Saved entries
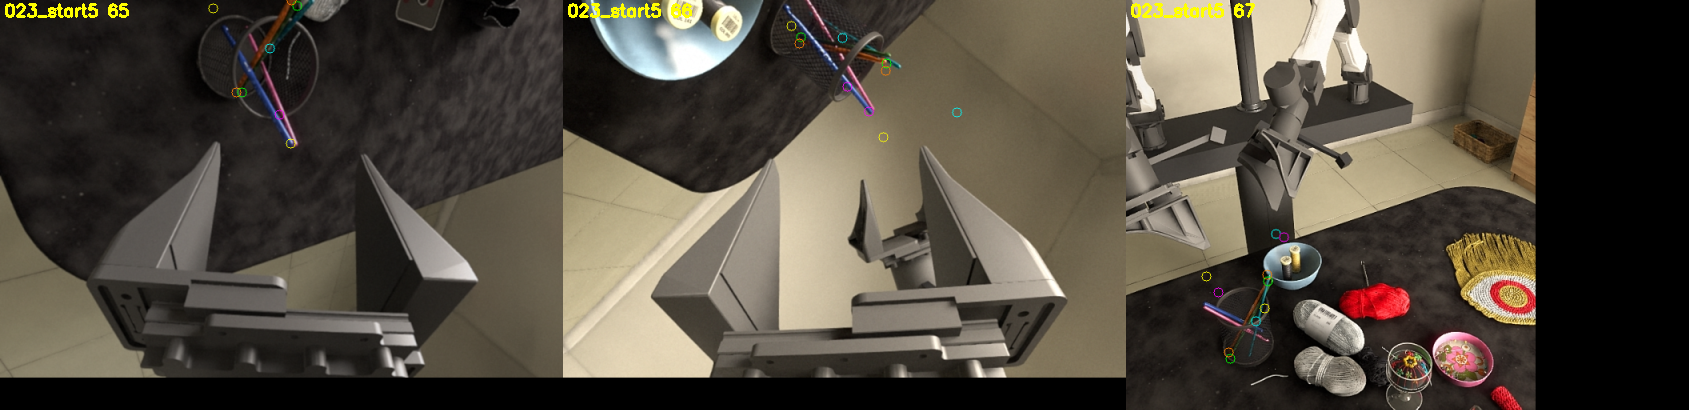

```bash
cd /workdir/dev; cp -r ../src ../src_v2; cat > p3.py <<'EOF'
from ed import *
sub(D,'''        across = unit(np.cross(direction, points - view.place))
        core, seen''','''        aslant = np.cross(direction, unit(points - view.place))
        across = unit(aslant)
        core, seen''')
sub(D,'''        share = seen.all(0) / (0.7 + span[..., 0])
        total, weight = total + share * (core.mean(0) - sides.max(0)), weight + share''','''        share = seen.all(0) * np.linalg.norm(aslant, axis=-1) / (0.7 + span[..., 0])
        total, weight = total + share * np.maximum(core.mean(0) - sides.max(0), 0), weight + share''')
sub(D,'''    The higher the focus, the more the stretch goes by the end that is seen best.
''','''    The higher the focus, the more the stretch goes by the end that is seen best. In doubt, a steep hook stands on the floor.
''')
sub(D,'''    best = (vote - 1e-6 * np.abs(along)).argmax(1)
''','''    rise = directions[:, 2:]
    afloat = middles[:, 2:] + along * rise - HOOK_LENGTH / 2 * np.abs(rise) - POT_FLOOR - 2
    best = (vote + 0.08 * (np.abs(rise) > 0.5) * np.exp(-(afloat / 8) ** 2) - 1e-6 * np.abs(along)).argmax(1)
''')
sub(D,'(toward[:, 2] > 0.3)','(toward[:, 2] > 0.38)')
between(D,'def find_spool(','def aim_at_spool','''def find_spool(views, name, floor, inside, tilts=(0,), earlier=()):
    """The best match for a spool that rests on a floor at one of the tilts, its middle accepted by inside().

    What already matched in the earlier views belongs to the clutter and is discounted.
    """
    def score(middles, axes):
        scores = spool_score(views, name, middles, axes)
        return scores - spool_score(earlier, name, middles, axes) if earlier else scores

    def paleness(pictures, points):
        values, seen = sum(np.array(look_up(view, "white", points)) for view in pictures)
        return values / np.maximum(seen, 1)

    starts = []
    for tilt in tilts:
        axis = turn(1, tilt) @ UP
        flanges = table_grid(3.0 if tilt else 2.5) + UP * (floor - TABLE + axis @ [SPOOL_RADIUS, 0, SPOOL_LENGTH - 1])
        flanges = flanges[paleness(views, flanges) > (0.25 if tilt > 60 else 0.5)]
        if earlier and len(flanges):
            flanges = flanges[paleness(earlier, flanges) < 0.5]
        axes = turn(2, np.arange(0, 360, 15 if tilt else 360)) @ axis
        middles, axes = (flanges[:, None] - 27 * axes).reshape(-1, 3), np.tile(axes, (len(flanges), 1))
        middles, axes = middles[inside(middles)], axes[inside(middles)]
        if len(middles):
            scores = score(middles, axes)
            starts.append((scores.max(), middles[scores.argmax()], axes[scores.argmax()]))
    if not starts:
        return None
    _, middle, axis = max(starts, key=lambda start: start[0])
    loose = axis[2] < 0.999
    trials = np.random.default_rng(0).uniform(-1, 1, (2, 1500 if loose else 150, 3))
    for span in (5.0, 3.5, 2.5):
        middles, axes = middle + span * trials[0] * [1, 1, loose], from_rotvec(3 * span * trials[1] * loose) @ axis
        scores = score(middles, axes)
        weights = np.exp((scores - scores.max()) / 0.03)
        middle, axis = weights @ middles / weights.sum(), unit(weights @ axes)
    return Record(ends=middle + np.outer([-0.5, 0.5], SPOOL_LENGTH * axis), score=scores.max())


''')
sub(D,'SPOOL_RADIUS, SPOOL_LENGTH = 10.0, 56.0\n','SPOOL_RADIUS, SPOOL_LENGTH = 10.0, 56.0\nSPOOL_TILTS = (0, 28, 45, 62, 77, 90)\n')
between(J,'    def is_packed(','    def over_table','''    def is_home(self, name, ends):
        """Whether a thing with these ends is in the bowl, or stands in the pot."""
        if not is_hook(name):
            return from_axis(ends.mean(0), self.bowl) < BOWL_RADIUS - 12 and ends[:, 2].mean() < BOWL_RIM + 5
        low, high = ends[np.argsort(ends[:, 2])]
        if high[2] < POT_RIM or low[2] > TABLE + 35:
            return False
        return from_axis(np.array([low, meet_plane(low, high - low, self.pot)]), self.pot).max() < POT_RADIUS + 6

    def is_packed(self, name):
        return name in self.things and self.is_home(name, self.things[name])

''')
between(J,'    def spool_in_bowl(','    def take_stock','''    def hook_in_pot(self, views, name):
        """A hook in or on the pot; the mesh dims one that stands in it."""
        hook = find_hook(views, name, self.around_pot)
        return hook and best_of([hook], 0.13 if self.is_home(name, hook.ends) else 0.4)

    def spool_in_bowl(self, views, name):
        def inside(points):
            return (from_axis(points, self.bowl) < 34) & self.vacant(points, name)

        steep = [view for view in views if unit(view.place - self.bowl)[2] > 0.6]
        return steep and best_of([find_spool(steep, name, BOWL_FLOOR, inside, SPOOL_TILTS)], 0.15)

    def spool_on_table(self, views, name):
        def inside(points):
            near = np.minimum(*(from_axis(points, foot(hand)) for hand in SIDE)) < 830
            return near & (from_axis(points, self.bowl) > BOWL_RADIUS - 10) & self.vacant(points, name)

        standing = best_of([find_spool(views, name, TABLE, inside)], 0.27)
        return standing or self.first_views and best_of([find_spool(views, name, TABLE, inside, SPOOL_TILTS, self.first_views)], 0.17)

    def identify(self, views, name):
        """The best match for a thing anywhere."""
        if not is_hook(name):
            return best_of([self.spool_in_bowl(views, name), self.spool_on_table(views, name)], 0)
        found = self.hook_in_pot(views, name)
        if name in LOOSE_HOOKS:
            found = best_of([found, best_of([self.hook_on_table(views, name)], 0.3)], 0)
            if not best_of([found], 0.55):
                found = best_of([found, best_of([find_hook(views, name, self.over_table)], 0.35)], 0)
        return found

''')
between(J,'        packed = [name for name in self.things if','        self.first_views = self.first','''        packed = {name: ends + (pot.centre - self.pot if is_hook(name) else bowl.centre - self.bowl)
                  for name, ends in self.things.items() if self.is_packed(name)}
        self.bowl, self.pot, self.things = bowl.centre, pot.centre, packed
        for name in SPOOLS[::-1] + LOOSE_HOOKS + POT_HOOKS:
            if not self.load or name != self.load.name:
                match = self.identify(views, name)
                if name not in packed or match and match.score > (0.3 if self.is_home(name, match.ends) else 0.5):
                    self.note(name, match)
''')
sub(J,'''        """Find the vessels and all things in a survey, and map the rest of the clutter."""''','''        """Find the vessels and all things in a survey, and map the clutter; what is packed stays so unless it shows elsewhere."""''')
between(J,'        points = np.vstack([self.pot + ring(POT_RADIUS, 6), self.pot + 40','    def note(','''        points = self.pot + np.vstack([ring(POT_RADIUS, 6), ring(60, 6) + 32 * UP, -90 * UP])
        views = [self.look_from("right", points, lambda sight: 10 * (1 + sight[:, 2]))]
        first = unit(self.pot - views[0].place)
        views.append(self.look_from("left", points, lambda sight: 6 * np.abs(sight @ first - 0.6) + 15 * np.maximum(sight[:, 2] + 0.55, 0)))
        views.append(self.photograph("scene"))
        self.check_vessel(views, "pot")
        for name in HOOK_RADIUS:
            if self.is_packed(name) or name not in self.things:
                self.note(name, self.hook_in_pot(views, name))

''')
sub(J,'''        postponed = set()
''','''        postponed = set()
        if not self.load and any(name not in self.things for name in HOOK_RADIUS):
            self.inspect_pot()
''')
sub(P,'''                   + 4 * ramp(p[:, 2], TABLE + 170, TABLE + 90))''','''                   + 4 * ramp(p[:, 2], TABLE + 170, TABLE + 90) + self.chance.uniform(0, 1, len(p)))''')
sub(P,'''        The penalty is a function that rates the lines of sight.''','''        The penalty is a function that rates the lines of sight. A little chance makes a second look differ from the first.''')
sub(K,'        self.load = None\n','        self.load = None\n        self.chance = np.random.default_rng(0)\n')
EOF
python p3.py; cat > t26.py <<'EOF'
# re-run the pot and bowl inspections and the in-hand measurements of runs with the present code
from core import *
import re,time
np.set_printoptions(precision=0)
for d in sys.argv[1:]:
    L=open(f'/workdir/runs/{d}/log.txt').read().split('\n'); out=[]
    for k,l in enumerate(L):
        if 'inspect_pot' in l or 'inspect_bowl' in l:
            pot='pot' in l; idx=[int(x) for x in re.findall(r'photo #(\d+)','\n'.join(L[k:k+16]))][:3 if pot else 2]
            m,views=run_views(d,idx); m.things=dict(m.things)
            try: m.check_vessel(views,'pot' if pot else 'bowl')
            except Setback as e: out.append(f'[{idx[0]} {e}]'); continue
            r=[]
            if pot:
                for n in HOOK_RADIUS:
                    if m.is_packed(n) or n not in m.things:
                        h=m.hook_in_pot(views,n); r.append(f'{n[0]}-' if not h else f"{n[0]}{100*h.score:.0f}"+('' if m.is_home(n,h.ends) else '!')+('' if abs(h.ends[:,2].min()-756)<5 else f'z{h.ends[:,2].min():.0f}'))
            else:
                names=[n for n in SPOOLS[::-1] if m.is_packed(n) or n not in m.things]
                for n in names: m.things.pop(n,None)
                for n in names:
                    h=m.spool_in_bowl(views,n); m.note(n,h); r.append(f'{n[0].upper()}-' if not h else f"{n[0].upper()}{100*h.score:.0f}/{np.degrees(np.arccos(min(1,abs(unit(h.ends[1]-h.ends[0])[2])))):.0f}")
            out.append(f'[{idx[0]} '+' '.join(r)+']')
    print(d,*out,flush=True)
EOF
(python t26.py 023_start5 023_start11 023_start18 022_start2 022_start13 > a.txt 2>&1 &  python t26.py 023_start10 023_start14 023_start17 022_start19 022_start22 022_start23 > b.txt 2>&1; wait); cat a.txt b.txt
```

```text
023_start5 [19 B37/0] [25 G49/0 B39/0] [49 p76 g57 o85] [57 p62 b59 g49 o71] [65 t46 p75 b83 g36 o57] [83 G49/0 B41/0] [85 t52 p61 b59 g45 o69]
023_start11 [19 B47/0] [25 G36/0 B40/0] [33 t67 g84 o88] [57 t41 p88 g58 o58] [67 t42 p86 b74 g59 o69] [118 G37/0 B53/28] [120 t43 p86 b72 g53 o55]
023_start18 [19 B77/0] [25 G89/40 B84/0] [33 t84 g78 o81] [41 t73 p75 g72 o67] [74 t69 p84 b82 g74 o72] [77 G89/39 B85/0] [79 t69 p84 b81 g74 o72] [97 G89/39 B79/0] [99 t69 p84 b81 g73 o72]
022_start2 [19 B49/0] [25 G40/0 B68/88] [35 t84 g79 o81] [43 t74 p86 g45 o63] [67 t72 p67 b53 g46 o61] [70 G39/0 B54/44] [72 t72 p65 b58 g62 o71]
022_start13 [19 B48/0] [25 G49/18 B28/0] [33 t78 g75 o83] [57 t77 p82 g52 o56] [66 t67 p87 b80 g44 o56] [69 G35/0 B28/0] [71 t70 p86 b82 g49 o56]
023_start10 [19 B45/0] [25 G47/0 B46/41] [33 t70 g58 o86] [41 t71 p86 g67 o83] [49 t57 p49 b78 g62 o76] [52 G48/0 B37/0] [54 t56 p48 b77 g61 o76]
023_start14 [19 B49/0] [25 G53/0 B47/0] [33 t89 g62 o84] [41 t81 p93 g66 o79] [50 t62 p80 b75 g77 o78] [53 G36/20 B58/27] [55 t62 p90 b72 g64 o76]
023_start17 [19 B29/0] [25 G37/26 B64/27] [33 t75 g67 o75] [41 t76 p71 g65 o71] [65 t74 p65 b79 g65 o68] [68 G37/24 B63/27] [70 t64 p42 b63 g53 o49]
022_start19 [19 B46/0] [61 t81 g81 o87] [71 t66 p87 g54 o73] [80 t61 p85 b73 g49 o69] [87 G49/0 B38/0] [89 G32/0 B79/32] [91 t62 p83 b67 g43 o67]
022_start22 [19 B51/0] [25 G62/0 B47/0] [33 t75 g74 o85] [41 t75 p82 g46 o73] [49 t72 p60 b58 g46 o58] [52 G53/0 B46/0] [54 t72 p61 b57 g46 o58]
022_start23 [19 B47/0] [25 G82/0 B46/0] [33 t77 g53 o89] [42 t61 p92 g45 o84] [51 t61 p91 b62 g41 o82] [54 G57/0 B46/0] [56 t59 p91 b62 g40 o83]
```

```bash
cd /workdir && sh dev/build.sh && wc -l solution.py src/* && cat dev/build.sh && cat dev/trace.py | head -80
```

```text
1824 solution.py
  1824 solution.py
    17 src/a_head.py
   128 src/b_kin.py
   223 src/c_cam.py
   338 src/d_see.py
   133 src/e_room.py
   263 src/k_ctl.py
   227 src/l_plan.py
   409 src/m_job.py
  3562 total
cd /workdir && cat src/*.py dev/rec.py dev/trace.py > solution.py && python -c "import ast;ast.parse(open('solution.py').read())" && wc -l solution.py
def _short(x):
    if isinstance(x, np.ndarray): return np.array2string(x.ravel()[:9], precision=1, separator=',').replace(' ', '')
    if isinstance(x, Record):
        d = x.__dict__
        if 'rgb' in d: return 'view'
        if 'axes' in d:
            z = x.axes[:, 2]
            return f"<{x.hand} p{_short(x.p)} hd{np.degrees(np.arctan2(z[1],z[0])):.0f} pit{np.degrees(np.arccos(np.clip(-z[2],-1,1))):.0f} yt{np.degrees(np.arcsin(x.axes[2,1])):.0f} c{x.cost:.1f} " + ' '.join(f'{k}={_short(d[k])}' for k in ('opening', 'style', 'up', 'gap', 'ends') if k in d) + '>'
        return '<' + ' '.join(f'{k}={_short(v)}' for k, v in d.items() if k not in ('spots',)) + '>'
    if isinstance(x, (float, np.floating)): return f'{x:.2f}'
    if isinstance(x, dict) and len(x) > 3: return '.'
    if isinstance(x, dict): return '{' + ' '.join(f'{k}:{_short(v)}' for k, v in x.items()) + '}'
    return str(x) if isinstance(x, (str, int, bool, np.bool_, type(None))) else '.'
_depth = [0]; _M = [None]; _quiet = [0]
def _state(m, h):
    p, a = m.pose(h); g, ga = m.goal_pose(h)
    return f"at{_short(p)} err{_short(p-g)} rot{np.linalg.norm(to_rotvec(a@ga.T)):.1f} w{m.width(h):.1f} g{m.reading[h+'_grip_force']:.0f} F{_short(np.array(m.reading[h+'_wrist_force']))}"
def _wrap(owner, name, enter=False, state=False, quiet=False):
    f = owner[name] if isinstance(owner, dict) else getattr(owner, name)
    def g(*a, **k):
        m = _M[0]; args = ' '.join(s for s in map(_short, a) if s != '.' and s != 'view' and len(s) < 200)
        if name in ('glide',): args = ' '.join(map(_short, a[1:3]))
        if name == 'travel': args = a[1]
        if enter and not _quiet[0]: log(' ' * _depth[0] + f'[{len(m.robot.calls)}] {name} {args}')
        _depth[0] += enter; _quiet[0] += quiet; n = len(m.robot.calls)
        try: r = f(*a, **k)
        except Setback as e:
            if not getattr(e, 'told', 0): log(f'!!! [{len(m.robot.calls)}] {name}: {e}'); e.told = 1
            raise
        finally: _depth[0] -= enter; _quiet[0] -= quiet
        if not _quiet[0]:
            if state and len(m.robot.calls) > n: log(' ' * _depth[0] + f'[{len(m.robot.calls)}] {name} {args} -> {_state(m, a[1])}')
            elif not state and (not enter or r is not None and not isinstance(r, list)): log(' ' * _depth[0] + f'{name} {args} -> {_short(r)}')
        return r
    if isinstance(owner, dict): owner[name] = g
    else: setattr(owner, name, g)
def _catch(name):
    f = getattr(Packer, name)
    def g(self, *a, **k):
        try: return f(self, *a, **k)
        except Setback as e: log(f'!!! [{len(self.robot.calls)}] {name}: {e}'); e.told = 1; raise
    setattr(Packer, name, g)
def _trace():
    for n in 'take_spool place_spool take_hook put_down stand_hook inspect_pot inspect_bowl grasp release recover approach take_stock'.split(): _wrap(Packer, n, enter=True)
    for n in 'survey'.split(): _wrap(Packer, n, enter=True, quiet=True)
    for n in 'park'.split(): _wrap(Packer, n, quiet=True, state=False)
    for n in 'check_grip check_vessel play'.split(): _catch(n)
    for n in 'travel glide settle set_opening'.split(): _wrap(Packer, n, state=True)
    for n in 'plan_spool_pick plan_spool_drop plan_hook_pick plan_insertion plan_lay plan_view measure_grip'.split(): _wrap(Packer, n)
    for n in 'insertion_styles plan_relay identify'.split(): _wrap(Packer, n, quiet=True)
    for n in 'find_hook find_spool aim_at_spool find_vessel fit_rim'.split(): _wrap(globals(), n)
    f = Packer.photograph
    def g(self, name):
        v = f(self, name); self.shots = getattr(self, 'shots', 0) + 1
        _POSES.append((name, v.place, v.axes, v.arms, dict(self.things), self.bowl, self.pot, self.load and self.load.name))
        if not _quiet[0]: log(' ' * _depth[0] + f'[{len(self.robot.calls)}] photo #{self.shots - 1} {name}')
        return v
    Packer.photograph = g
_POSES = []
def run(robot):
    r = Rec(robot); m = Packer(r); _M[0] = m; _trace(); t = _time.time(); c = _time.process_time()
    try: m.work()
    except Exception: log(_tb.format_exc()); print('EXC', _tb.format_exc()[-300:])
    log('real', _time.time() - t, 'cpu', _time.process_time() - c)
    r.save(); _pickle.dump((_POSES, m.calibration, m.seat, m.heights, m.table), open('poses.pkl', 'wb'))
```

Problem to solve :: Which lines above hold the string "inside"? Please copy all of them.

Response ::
between(D,'def find_spool(','def aim_at_spool','''def find_spool(views, name, floor, inside, tilts=(0,), earlier=()):
    """The best match for a spool that rests on a floor at one of the tilts, its middle accepted by inside().
        middles, axes = middles[inside(middles)], axes[inside(middles)]
        def inside(points):
        return steep and best_of([find_spool(steep, name, BOWL_FLOOR, inside, SPOOL_TILTS)], 0.15)
        def inside(points):
        standing = best_of([find_spool(views, name, TABLE, inside)], 0.27)
        return standing or self.first_views and best_of([find_spool(views, name, TABLE, inside, SPOOL_TILTS, self.first_views)], 0.17)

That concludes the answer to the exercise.